Arrested April 29, 2016, in Wingo, Kentucky, after taunting texts exposed her location, Kelly faced five counts: first-degree murder as an aider/abettor, conspiracy to mutilate a corpse, concealing death, larceny (stealing Chris’s camera with explicit photos and her wedding ring), and lying to police. In Indiana, she pleaded guilty to Jason’s murder on May 16, 2018, admitting she smothered him with a pillow to “even the score” for Chris’s death, her hands pressing down as he gasped.
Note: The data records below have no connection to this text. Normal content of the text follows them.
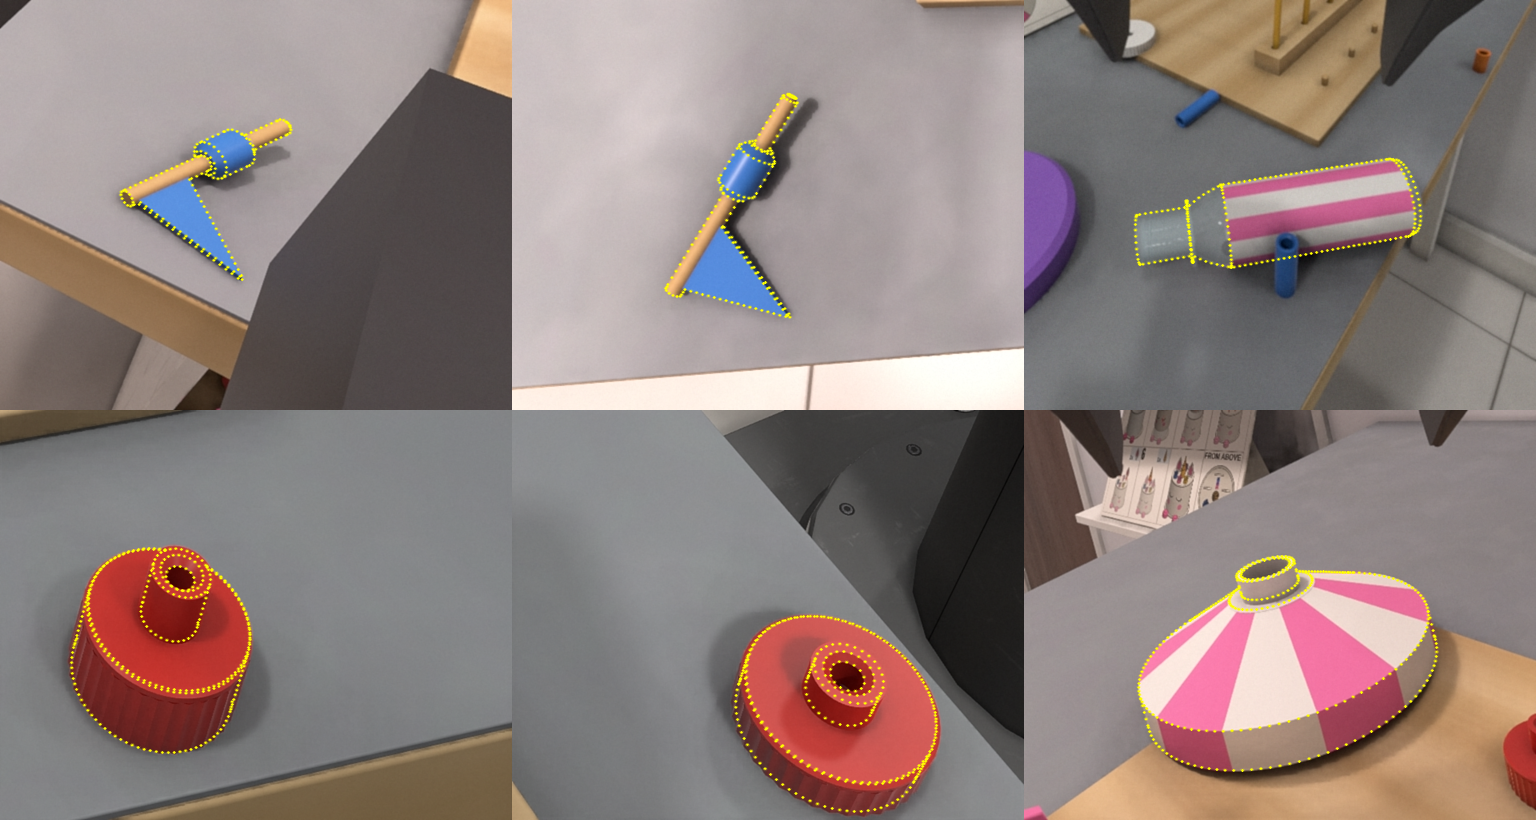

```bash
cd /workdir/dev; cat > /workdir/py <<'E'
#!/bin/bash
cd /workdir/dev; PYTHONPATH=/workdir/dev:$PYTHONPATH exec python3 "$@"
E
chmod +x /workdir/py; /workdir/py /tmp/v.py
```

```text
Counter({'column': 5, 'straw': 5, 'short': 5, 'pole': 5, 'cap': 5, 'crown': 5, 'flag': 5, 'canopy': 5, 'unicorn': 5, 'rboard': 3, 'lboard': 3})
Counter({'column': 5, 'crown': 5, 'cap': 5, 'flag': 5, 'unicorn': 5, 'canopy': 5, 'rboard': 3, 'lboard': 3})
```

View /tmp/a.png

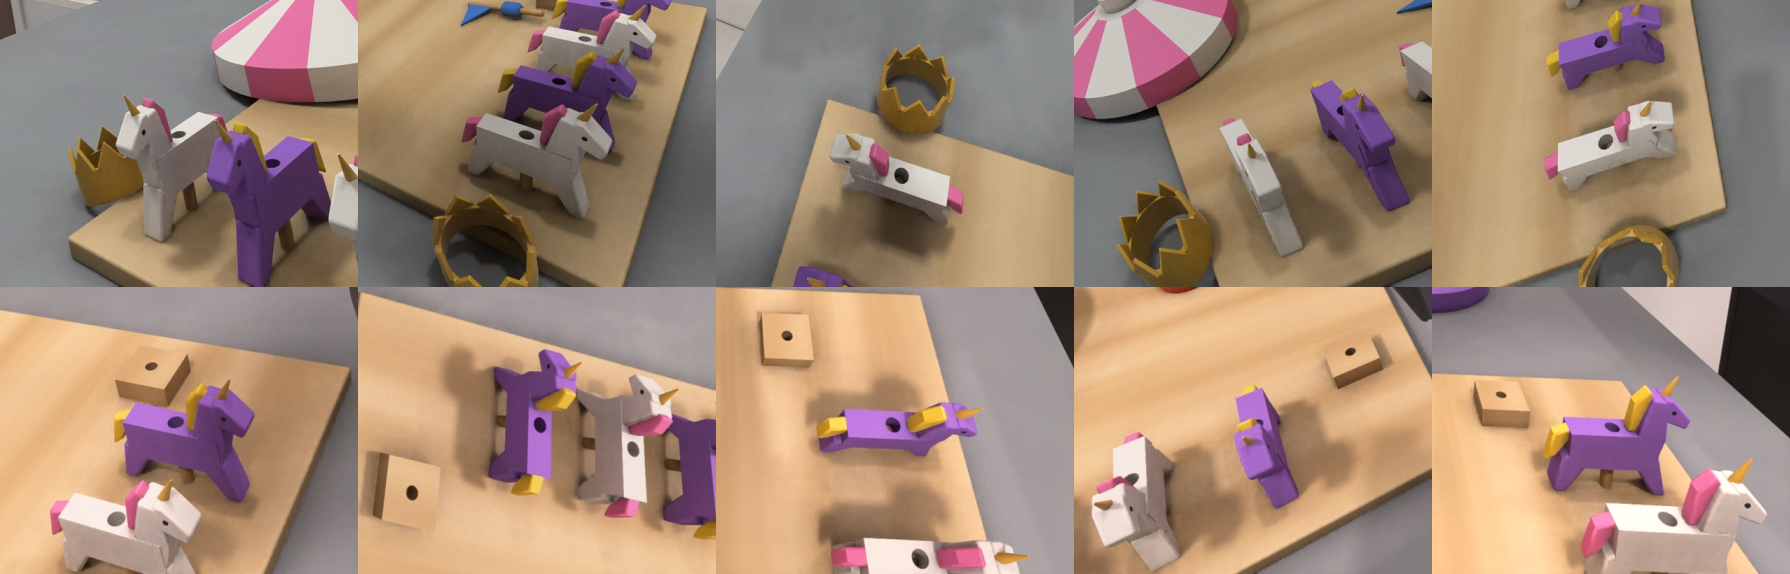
Her brother Connor alleged nine more victims, including a “trophy bag” of teeth, but no charges followed due to lack of evidence.


Trial and Conviction: A Twisted Pact Exposed

Kelly’s Michigan trial began February 14, 2017 lasting three weeks. Prosecutors portrayed her as a manipulator who lured Chris with sex, enabling Jason’s shot, then dismembered him with a saw, burning parts in the fire pit. The pact emerged as key evidence: wedding vows to kill cheaters, recorded in Kelly’s own words during interrogations. She took the stand, claiming Jason’s abuse—pointing to the punched door as proof—and denying the pact, admitting only to helping hide the body after he “forced” her. Her defense highlighted her lies and addiction, arguing unreliability, with her attorney stating, “She’s a liar, and her stories are a maze.”

After three hours, the jury convicted her on all counts May 17, 2017, sentencing her to life without parole. Chief Frizzo, fired amid controversy—allegedly for gender bias and publicity—called it justice for Chris, later winning a $150,000 wrongful termination settlement. In Indiana, Kelly’s May 16, 2018, guilty plea to Jason’s murder added 65 years, ensuring no further charges there. Her 2019 appeal failed, upholding the life sentence at Women’s Huron Valley Correctional Facility.